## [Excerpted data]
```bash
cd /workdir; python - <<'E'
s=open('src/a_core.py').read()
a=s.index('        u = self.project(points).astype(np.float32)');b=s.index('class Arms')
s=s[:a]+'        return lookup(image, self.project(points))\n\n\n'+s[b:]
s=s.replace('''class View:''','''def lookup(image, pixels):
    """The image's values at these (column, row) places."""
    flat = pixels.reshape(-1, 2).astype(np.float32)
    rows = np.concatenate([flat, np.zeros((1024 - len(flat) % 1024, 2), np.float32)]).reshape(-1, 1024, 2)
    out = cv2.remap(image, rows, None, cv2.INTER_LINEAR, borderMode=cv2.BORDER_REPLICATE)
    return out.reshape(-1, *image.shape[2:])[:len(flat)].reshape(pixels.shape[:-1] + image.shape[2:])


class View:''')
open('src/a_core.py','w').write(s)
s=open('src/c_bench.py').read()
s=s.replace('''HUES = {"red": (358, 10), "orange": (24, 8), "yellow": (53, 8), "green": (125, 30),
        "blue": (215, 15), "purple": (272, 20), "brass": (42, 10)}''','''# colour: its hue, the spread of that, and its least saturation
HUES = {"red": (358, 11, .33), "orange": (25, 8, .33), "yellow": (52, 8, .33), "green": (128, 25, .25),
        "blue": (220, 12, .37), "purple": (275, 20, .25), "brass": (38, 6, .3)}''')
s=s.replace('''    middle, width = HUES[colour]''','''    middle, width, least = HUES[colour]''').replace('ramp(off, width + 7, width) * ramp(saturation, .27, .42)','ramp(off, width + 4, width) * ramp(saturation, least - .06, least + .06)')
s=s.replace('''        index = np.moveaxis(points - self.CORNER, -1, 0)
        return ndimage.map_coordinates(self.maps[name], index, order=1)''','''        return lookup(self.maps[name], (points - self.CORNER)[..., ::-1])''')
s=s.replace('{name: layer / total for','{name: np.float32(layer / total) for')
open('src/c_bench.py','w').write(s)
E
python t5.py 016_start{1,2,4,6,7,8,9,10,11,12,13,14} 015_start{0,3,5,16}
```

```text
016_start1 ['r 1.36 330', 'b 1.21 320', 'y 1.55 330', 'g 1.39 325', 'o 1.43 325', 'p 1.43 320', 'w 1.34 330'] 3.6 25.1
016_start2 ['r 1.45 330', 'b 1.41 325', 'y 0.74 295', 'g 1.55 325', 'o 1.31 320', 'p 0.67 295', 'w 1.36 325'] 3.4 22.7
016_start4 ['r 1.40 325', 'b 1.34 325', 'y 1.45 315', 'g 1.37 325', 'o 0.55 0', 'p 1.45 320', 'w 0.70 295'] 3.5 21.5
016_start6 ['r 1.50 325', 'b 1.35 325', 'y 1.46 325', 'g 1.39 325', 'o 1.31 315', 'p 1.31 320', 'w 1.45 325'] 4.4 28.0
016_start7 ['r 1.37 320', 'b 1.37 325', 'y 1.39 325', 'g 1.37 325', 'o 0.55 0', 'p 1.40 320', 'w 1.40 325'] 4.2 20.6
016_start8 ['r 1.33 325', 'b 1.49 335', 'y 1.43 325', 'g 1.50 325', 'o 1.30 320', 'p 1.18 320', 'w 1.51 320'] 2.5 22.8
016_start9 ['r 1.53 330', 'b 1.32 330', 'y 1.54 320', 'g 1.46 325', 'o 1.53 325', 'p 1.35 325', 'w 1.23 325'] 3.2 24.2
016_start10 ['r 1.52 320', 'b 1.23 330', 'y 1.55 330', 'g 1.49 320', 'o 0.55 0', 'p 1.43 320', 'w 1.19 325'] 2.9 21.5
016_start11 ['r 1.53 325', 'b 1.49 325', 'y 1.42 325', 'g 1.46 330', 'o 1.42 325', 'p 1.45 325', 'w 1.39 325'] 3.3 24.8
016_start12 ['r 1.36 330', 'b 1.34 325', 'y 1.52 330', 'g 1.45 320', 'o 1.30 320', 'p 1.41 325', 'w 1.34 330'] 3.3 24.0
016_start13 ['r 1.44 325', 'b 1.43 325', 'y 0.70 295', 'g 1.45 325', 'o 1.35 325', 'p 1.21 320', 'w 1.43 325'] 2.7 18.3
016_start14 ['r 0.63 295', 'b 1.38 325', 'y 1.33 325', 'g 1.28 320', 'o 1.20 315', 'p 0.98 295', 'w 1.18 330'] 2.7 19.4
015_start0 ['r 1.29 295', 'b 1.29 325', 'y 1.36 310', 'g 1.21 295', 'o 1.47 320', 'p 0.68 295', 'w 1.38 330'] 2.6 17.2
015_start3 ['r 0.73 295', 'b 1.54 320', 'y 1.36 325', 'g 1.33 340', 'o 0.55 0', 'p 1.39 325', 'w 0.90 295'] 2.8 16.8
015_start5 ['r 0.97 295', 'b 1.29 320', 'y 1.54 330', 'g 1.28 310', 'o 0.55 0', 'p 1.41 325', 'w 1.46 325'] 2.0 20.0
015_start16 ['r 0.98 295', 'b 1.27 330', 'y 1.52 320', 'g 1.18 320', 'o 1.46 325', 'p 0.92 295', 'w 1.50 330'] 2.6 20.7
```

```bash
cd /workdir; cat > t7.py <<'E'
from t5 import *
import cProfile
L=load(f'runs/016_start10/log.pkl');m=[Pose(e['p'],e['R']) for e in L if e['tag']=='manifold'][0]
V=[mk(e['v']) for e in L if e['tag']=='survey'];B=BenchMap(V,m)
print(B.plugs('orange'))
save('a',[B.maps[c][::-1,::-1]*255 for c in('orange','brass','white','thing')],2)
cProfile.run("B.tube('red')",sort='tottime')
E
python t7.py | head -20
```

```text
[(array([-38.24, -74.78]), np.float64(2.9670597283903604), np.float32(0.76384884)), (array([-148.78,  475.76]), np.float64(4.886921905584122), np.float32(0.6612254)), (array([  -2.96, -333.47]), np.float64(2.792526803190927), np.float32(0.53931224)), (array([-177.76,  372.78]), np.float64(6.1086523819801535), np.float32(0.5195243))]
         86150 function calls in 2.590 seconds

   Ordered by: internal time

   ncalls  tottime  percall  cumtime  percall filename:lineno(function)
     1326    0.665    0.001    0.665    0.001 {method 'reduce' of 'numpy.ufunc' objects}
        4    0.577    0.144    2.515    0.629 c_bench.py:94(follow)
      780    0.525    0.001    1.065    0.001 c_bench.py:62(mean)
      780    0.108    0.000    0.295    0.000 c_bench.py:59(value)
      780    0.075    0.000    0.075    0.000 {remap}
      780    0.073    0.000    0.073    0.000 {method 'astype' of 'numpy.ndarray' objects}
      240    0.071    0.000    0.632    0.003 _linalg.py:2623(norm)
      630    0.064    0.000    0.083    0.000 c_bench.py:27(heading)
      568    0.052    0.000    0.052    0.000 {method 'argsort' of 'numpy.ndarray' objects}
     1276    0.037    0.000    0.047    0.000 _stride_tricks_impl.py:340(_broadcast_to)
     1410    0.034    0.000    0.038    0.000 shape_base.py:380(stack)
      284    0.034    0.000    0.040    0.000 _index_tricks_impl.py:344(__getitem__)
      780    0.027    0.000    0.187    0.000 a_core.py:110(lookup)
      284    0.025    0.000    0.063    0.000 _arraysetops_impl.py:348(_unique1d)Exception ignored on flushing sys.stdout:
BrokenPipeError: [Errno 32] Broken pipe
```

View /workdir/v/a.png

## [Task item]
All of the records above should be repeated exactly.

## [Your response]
```bash
cd /workdir; python - <<'E'
s=open('src/a_core.py').read()
a=s.index('        u = self.project(points).astype(np.float32)');b=s.index('class Arms')
s=s[:a]+'        return lookup(image, self.project(points))\n\n\n'+s[b:]
s=s.replace('''class View:''','''def lookup(image, pixels):
    """The image's values at these (column, row) places."""
    flat = pixels.reshape(-1, 2).astype(np.float32)
    rows = np.concatenate([flat, np.zeros((1024 - len(flat) % 1024, 2), np.float32)]).reshape(-1, 1024, 2)
    out = cv2.remap(image, rows, None, cv2.INTER_LINEAR, borderMode=cv2.BORDER_REPLICATE)
    return out.reshape(-1, *image.shape[2:])[:len(flat)].reshape(pixels.shape[:-1] + image.shape[2:])


class View:''')
open('src/a_core.py','w').write(s)
s=open('src/c_bench.py').read()
s=s.replace('''HUES = {"red": (358, 10), "orange": (24, 8), "yellow": (53, 8), "green": (125, 30),
        "blue": (215, 15), "purple": (272, 20), "brass": (42, 10)}''','''# colour: its hue, the spread of that, and its least saturation
HUES = {"red": (358, 11, .33), "orange": (25, 8, .33), "yellow": (52, 8, .33), "green": (128, 25, .25),
        "blue": (220, 12, .37), "purple": (275, 20, .25), "brass": (38, 6, .3)}''')
s=s.replace('''    middle, width = HUES[colour]''','''    middle, width, least = HUES[colour]''').replace('ramp(off, width + 7, width) * ramp(saturation, .27, .42)','ramp(off, width + 4, width) * ramp(saturation, least - .06, least + .06)')
s=s.replace('''        index = np.moveaxis(points - self.CORNER, -1, 0)
        return ndimage.map_coordinates(self.maps[name], index, order=1)''','''        return lookup(self.maps[name], (points - self.CORNER)[..., ::-1])''')
s=s.replace('{name: layer / total for','{name: np.float32(layer / total) for')
open('src/c_bench.py','w').write(s)
E
python t5.py 016_start{1,2,4,6,7,8,9,10,11,12,13,14} 015_start{0,3,5,16}
```

```text
016_start1 ['r 1.36 330', 'b 1.21 320', 'y 1.55 330', 'g 1.39 325', 'o 1.43 325', 'p 1.43 320', 'w 1.34 330'] 3.6 25.1
016_start2 ['r 1.45 330', 'b 1.41 325', 'y 0.74 295', 'g 1.55 325', 'o 1.31 320', 'p 0.67 295', 'w 1.36 325'] 3.4 22.7
016_start4 ['r 1.40 325', 'b 1.34 325', 'y 1.45 315', 'g 1.37 325', 'o 0.55 0', 'p 1.45 320', 'w 0.70 295'] 3.5 21.5
016_start6 ['r 1.50 325', 'b 1.35 325', 'y 1.46 325', 'g 1.39 325', 'o 1.31 315', 'p 1.31 320', 'w 1.45 325'] 4.4 28.0
016_start7 ['r 1.37 320', 'b 1.37 325', 'y 1.39 325', 'g 1.37 325', 'o 0.55 0', 'p 1.40 320', 'w 1.40 325'] 4.2 20.6
016_start8 ['r 1.33 325', 'b 1.49 335', 'y 1.43 325', 'g 1.50 325', 'o 1.30 320', 'p 1.18 320', 'w 1.51 320'] 2.5 22.8
016_start9 ['r 1.53 330', 'b 1.32 330', 'y 1.54 320', 'g 1.46 325', 'o 1.53 325', 'p 1.35 325', 'w 1.23 325'] 3.2 24.2
016_start10 ['r 1.52 320', 'b 1.23 330', 'y 1.55 330', 'g 1.49 320', 'o 0.55 0', 'p 1.43 320', 'w 1.19 325'] 2.9 21.5
016_start11 ['r 1.53 325', 'b 1.49 325', 'y 1.42 325', 'g 1.46 330', 'o 1.42 325', 'p 1.45 325', 'w 1.39 325'] 3.3 24.8
016_start12 ['r 1.36 330', 'b 1.34 325', 'y 1.52 330', 'g 1.45 320', 'o 1.30 320', 'p 1.41 325', 'w 1.34 330'] 3.3 24.0
016_start13 ['r 1.44 325', 'b 1.43 325', 'y 0.70 295', 'g 1.45 325', 'o 1.35 325', 'p 1.21 320', 'w 1.43 325'] 2.7 18.3
016_start14 ['r 0.63 295', 'b 1.38 325', 'y 1.33 325', 'g 1.28 320', 'o 1.20 315', 'p 0.98 295', 'w 1.18 330'] 2.7 19.4
015_start0 ['r 1.29 295', 'b 1.29 325', 'y 1.36 310', 'g 1.21 295', 'o 1.47 320', 'p 0.68 295', 'w 1.38 330'] 2.6 17.2
015_start3 ['r 0.73 295', 'b 1.54 320', 'y 1.36 325', 'g 1.33 340', 'o 0.55 0', 'p 1.39 325', 'w 0.90 295'] 2.8 16.8
015_start5 ['r 0.97 295', 'b 1.29 320', 'y 1.54 330', 'g 1.28 310', 'o 0.55 0', 'p 1.41 325', 'w 1.46 325'] 2.0 20.0
015_start16 ['r 0.98 295', 'b 1.27 330', 'y 1.52 320', 'g 1.18 320', 'o 1.46 325', 'p 0.92 295', 'w 1.50 330'] 2.6 20.7
```

```bash
cd /workdir; cat > t7.py <<'E'
from t5 import *
import cProfile
L=load(f'runs/016_start10/log.pkl');m=[Pose(e['p'],e['R']) for e in L if e['tag']=='manifold'][0]
V=[mk(e['v']) for e in L if e['tag']=='survey'];B=BenchMap(V,m)
print(B.plugs('orange'))
save('a',[B.maps[c][::-1,::-1]*255 for c in('orange','brass','white','thing')],2)
cProfile.run("B.tube('red')",sort='tottime')
E
python t7.py | head -20
```

```text
[(array([-38.24, -74.78]), np.float64(2.9670597283903604), np.float32(0.76384884)), (array([-148.78,  475.76]), np.float64(4.886921905584122), np.float32(0.6612254)), (array([  -2.96, -333.47]), np.float64(2.792526803190927), np.float32(0.53931224)), (array([-177.76,  372.78]), np.float64(6.1086523819801535), np.float32(0.5195243))]
         86150 function calls in 2.590 seconds

   Ordered by: internal time

   ncalls  tottime  percall  cumtime  percall filename:lineno(function)
     1326    0.665    0.001    0.665    0.001 {method 'reduce' of 'numpy.ufunc' objects}
        4    0.577    0.144    2.515    0.629 c_bench.py:94(follow)
      780    0.525    0.001    1.065    0.001 c_bench.py:62(mean)
      780    0.108    0.000    0.295    0.000 c_bench.py:59(value)
      780    0.075    0.000    0.075    0.000 {remap}
      780    0.073    0.000    0.073    0.000 {method 'astype' of 'numpy.ndarray' objects}
      240    0.071    0.000    0.632    0.003 _linalg.py:2623(norm)
      630    0.064    0.000    0.083    0.000 c_bench.py:27(heading)
      568    0.052    0.000    0.052    0.000 {method 'argsort' of 'numpy.ndarray' objects}
     1276    0.037    0.000    0.047    0.000 _stride_tricks_impl.py:340(_broadcast_to)
     1410    0.034    0.000    0.038    0.000 shape_base.py:380(stack)
      284    0.034    0.000    0.040    0.000 _index_tricks_impl.py:344(__getitem__)
      780    0.027    0.000    0.187    0.000 a_core.py:110(lookup)
      284    0.025    0.000    0.063    0.000 _arraysetops_impl.py:348(_unique1d)Exception ignored on flushing sys.stdout:
BrokenPipeError: [Errno 32] Broken pipe
```

View /workdir/v/a.png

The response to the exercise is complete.